ガソリンスタンドに何気なく入ってきた近くに住む作曲家・室生淳はそんな譲治を一目見て気に入り、愛車BMW2000CSのワックスかけを依頼する。「私」は躊躇するが、譲治はBMW2000CSの虜となっていた。

室生氏(男性)は譲治に惚れ込み、譲治は室生氏の愛車BMW2000CSを性的に愛してしまう。ふたりは肉体関係を持つようになるが、譲治の目的がBMWであることを知って室生は激高する。
ふたりの言い争いを聞いた「私」がむしろ譲治を近しく思う場面に惹かれました。作者がこのふたりの愛情を疎ましく思っていないことがわかるからです。
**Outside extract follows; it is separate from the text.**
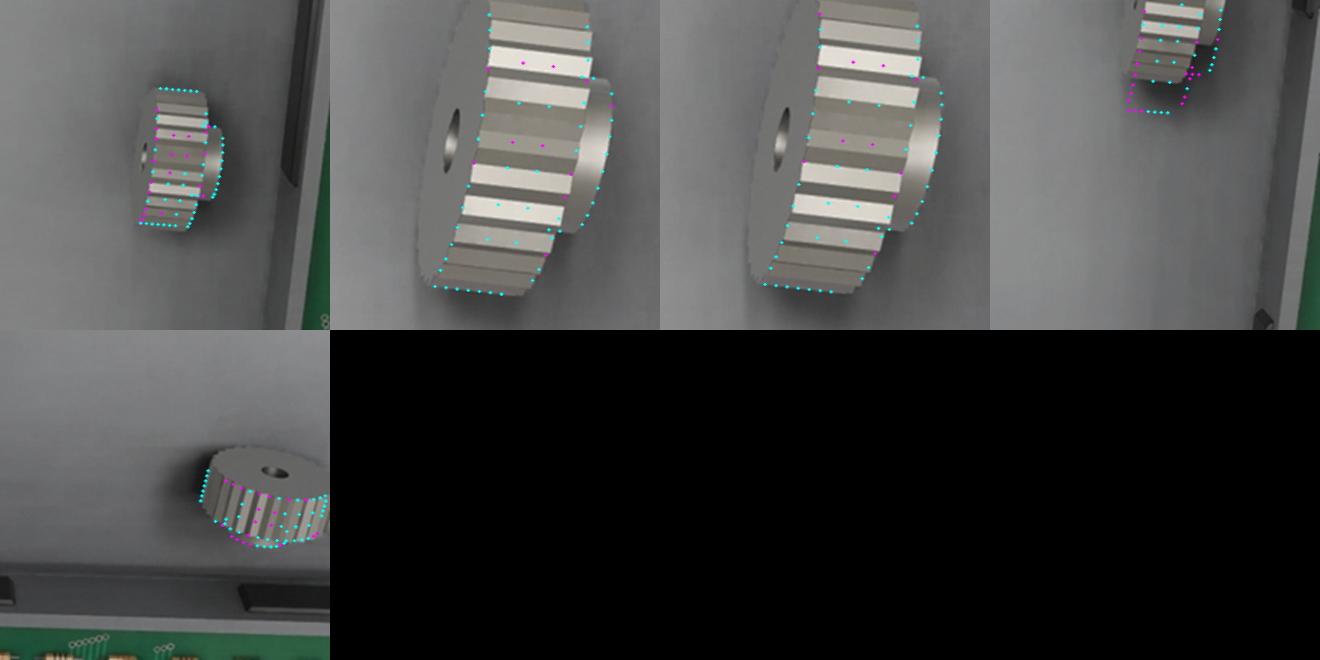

疎ましいなら書かないだろう、というのは無くて、それまで「同性愛を描いてそれを蔑む」という書き方の小説をうんざりするほど読んできたのでこの小説の同性愛そして物への愛でしょうか、そこに蔑視がないのは驚きだったものでした。
とはいえ、結末は当時なら当然と言えるもので仕方ないというものではありましょう。ただ、私がこの小説を好きでありながら、それ以上に五木寛之にのめりこめなかったのはそういうことだと思います。

五木寛之著で好きだったもう一冊「四月の海賊たち」にも少し触れます。
五木寛之氏の小説で当時まだ少女だった私は様々なことを学びました。
「わが憎しみのイカロス」ではBMWという車のこと、「四月の海賊たち」では美人局という言葉と意味。無論それだけでなく氏の小説にはまだ知らない大人の世界のいろいろが書かれていました。
「四月の海賊たち」は水野隆介という名前の男が語り手となる。今はもう「青春」という言葉を忘れてしまった中年の企業家が15歳の少女の美人局に遭い、そこで少女の仲間たちがラジオの海賊放送をするために金を必要としているということを知る。その金額は370万円だという。水野はその場で小切手を切る。
水野は彼らが絶対に成功しないことを予感する、という物語でした。
だが、いつまでも若い頃の思いを断ち切れないでいる自分も感じているのです。
この小説もそして多くの他の小説も甘い結末にはならない、というのが五木氏の持ち味でそこが魅力なのですが、なんでしょうか。それだからこその物語の逃げ、とも思えていたような気がします。
甘くならないことがかっこいい小説の決め方になっているのが逆に物足りなかったのです。甘い終わり方になることも勇気ある決断なのです。

amazonで見るとそれぞれ絶版のようです。古本とkindleで購入できるようです。